Opinion: Outsourcing Accident Management

By Luann Dunkerley

Truck & Service Fleets

CEI Group Inc.

This Opinion piece appears in the April 16 print edition of Transport Topics. Click here to subscribe today.



In 2009, the latest year for which data are available, accidents cost truck fleets and owner-operators $48 billion, according to the U.S. Department of Transportation. The figure is a stunning 9% of the industry’s gross freight revenue of $544.4 billion for that year.

And because accident costs come straight off the bottom line, that number represented an even bigger hit to fleet profitability.

With so much at stake, the industry has been investing a huge amount of money, time and energy trying to reduce its accident rate. The efforts, which continue to show positive results, involve equipping trucks with more safety technology and a sharper focus on driver accountability and safety training.

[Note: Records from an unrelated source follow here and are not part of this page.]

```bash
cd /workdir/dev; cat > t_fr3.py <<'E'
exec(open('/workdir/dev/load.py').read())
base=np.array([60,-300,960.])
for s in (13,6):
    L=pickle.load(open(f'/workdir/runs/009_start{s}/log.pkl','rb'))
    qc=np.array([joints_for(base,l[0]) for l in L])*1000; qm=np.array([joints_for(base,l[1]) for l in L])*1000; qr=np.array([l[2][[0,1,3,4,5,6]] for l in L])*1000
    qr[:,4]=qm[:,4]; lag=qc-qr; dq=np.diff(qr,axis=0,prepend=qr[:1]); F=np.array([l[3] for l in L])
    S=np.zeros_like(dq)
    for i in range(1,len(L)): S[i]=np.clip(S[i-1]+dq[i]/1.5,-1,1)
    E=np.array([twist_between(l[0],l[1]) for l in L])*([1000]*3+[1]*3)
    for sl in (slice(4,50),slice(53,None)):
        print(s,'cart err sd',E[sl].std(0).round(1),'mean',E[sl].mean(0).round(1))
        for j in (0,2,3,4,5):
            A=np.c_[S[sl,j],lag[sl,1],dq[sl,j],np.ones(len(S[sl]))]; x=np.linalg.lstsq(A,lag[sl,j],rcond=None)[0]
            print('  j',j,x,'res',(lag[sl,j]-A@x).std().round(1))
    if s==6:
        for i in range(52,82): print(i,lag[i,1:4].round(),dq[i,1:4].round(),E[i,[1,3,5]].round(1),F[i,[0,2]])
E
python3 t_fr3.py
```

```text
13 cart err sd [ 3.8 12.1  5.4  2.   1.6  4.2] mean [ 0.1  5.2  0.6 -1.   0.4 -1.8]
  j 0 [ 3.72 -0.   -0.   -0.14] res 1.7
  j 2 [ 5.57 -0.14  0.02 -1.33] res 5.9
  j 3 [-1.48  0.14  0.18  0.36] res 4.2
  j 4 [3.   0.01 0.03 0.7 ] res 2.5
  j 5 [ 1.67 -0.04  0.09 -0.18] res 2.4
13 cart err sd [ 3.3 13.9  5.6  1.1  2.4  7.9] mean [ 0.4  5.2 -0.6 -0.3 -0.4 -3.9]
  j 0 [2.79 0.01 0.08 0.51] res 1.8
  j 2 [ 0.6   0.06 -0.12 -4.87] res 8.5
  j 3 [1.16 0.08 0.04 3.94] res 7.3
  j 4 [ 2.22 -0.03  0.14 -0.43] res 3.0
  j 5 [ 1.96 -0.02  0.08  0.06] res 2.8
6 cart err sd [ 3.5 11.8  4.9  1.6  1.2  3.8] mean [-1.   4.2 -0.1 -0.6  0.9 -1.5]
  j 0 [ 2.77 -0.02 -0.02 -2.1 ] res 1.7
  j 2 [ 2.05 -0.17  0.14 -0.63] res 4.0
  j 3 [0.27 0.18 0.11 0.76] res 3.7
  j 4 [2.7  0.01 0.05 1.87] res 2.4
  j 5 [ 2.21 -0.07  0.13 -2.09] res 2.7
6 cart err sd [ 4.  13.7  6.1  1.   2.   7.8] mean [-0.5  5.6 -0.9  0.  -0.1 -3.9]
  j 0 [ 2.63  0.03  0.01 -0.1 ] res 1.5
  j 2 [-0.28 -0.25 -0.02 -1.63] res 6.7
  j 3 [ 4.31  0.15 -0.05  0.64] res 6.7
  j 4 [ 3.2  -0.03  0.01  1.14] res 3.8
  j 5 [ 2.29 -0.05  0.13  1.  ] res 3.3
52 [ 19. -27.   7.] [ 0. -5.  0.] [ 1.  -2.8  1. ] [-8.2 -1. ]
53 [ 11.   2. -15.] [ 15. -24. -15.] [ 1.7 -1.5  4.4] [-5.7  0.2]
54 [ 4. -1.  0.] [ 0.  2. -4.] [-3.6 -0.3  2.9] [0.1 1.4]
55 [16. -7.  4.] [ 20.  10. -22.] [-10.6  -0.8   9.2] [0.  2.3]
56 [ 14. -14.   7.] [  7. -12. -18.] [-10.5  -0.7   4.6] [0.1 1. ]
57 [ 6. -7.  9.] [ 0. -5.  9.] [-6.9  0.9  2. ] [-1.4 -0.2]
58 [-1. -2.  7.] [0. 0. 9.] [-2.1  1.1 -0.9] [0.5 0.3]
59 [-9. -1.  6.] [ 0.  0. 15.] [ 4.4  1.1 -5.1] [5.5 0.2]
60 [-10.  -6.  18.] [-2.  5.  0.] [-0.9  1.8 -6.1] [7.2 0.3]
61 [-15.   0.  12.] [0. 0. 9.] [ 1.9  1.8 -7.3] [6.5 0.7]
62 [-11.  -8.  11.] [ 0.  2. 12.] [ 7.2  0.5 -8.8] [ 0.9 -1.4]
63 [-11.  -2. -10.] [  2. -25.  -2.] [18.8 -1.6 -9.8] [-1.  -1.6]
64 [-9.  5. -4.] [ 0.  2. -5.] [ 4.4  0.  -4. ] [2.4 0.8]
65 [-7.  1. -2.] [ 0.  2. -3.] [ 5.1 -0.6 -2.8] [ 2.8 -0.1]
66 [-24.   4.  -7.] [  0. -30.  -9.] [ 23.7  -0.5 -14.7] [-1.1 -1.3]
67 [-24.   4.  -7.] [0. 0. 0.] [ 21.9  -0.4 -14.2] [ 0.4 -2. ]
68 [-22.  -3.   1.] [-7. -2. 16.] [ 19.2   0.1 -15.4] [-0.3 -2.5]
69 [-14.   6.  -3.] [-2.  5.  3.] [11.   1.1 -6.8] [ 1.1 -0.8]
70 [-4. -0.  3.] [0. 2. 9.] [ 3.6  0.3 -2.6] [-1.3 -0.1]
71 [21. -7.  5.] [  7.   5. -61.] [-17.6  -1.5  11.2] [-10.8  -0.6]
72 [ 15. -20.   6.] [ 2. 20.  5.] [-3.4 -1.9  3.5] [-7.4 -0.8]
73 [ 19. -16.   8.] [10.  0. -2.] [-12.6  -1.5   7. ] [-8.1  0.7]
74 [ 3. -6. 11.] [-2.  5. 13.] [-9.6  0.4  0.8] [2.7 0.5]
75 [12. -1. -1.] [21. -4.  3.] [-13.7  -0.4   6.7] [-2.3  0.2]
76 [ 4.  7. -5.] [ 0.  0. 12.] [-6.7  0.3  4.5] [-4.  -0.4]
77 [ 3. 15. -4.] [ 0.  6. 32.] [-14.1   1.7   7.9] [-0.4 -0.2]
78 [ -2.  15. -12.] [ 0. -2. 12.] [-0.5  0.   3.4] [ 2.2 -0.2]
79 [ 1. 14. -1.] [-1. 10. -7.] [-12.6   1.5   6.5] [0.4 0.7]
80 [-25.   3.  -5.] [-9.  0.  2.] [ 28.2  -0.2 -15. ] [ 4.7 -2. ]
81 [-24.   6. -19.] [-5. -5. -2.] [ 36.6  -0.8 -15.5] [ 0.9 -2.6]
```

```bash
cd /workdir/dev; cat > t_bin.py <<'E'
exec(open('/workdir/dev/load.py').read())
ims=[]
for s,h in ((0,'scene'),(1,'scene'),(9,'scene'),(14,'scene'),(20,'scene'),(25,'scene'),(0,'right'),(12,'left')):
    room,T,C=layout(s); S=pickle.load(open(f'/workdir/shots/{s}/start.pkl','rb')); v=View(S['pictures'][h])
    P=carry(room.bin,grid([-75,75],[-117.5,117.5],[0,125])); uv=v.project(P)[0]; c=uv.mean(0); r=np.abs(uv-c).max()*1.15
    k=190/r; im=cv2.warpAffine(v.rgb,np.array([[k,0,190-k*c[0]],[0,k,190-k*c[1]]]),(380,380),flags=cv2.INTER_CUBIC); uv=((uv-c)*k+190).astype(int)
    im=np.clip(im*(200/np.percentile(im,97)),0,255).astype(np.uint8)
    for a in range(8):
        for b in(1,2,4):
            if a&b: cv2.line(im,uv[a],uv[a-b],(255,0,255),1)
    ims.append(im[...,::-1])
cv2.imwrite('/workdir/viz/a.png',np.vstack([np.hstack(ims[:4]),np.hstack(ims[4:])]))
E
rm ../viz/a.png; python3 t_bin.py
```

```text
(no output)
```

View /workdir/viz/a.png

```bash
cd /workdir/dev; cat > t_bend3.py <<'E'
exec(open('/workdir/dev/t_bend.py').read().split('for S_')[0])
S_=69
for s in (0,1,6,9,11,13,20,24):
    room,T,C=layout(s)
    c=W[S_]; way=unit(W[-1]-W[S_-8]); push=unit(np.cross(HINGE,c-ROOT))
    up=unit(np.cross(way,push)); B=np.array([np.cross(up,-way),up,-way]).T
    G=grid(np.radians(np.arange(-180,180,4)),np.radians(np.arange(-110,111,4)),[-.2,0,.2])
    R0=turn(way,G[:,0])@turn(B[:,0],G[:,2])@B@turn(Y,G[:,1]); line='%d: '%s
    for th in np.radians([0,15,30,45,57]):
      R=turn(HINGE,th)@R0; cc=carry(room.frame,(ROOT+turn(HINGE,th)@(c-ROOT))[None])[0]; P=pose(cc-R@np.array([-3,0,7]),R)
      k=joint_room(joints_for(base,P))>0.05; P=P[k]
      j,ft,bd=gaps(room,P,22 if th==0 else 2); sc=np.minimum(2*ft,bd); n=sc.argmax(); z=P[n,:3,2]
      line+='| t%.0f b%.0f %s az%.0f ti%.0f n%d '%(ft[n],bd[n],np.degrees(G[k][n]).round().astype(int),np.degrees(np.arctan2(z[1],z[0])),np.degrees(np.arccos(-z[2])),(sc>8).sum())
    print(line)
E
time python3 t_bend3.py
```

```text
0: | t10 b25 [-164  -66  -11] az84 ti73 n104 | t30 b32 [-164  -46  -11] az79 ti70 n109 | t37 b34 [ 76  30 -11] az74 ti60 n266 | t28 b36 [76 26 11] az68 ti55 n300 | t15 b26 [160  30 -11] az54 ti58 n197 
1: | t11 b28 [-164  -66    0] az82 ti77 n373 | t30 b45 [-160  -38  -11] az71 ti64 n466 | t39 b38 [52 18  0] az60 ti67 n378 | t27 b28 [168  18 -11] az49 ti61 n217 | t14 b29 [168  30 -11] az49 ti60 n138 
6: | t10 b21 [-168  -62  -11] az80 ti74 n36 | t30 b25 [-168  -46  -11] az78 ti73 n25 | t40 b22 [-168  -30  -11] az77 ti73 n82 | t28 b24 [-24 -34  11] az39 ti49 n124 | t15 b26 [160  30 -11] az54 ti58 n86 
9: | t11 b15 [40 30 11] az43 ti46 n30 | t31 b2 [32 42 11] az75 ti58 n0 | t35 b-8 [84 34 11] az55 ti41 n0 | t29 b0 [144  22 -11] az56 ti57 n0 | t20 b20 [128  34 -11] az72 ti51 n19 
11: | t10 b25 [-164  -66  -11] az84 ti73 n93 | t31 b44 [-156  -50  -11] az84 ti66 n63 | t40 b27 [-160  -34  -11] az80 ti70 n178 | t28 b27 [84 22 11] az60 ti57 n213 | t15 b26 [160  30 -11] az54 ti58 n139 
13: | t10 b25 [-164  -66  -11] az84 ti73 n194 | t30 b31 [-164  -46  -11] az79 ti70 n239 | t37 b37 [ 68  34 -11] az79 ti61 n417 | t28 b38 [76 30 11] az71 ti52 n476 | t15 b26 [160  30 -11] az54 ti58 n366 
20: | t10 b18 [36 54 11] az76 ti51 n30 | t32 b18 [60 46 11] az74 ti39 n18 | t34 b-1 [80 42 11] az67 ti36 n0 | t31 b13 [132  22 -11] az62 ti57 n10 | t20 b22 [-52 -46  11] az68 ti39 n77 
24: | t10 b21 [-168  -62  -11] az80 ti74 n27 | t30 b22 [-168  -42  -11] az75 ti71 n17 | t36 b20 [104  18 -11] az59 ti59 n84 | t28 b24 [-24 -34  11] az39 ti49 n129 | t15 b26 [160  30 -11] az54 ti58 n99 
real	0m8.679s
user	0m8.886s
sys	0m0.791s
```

But there’s another way that fleets can bring down the cost of accidents: outsourcing their accident management activities, including collision repairs, securing rental replacement vehicles, and subrogation — the pursuit of the recovery collision expenses from third-party drivers responsible for accidents with their vehicles.

For years, fleets have outsourced any number of services, from routine maintenance to information technology services to recruiting and hiring. But outsourcing a fleet’s entire accident management program is an idea that is just beginning to get noticed in the trucking world. The benefits can be great, both in reducing the expenses associated with repairing damaged trucks and in making the entire company more efficient by leveraging the fleet management department’s time and getting vehicles back in service faster.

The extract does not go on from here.